«Ah! mon cher Pierre, dit-il en embrassant son frère, figure-toi que plus je m'éloignais, et plus mon chagrin était violent. Mon coeur m'abandonnait en route; j'étais comme une âme en peine. Je suis revenu, tu me consoleras,—si je puis être consolé.
—C'est la douleur qui tue la douleur. A force de pleurer, on épuise la source des larmes. Aussi ce n'est pas moi qui te conseillerai «de jeter un voile là-dessus.» Il faut oser aborder son malheur de front; il faut s'y heurter comme dans une attaque à fond de train. Tiens, pour commencer, je vais te jeter en pleine poitrine, comme une arme de combat, la lettre de mariage.»
Pierre passa à Georges une lettre imprimée dans la plus belle anglaise des temps modernes:
«M. le comte de Margival a l'honneur de vous faire part du mariage de Mlle Madeleine-Valentine de Margival avec M. le comte François-Xavier de Xaintrailles, secrétaire d'ambassade;
«Et vous prie d'assister à la bénédiction nuptiale, qui sera donnée en l'église de Margival le 27 septembre 186..»
Dans le même pli, naturellement, se trouvait la lettre de faire-part du comte de Xaintrailles. Georges prit cette seconde lettre, la déchira et la piétina.
«Voilà ce que je ferai de lui un jour, dit-il dans sa colère.
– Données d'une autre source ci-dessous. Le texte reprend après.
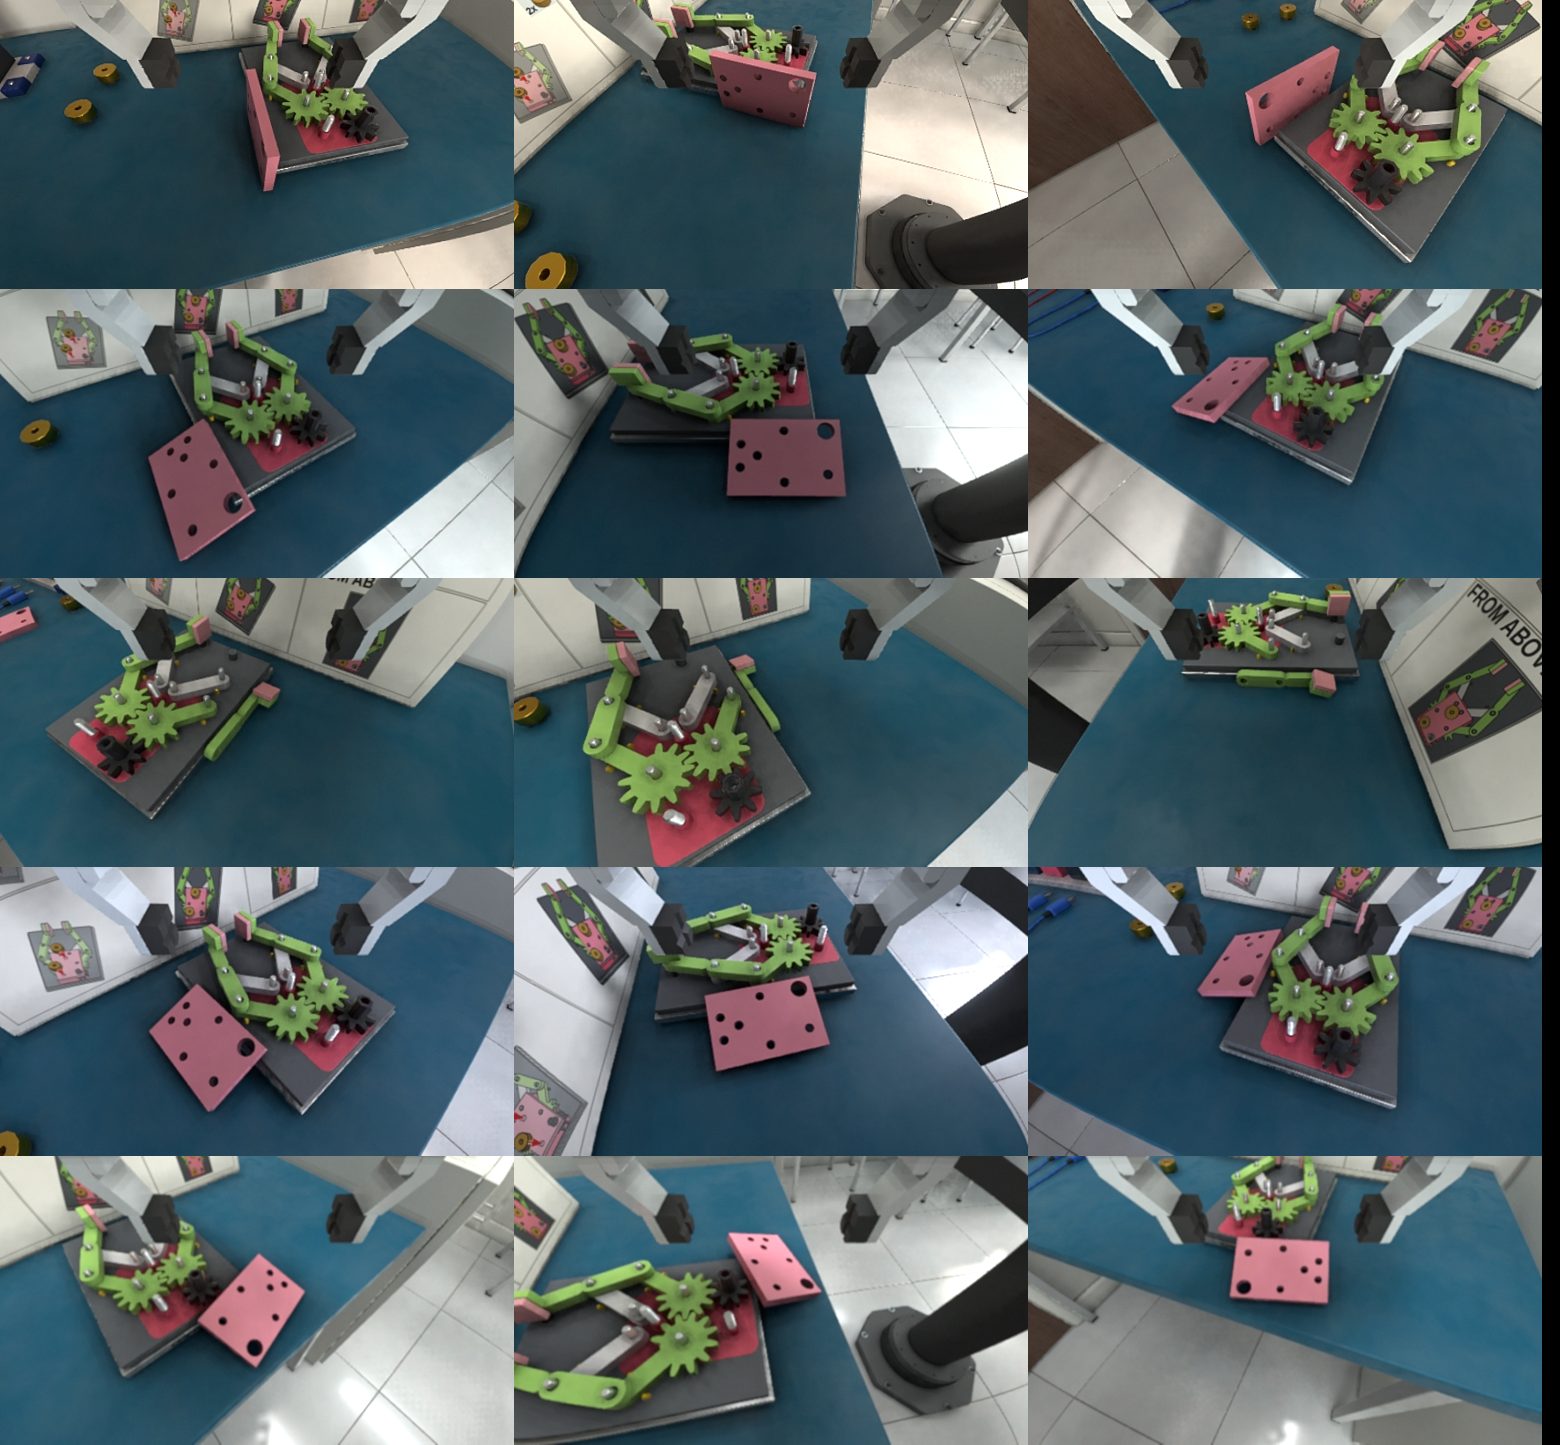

—Tu ferais peut-être mieux de commencer par là, dit froidement Pierre; c'est lui qui vient te voler ton bonheur, va lui en demander raison. Si tu le tues, elle ne l'épousera pas.»
Et comme Georges saisissait cette idée avec passion, Pierre jeta tout de suite de l'eau sur le feu.
«Non, ne fais pas cela, parce qu'on dirait que tu es fou, parce que tu ne trouverais pas de témoins dans ce pays-ci. Et puis, après tout, le vrai coupable, c'est Valentine. Le comte de Xaintrailles ne te doit rien, tandis qu'elle te doit tout, puisque tu l'aimes.»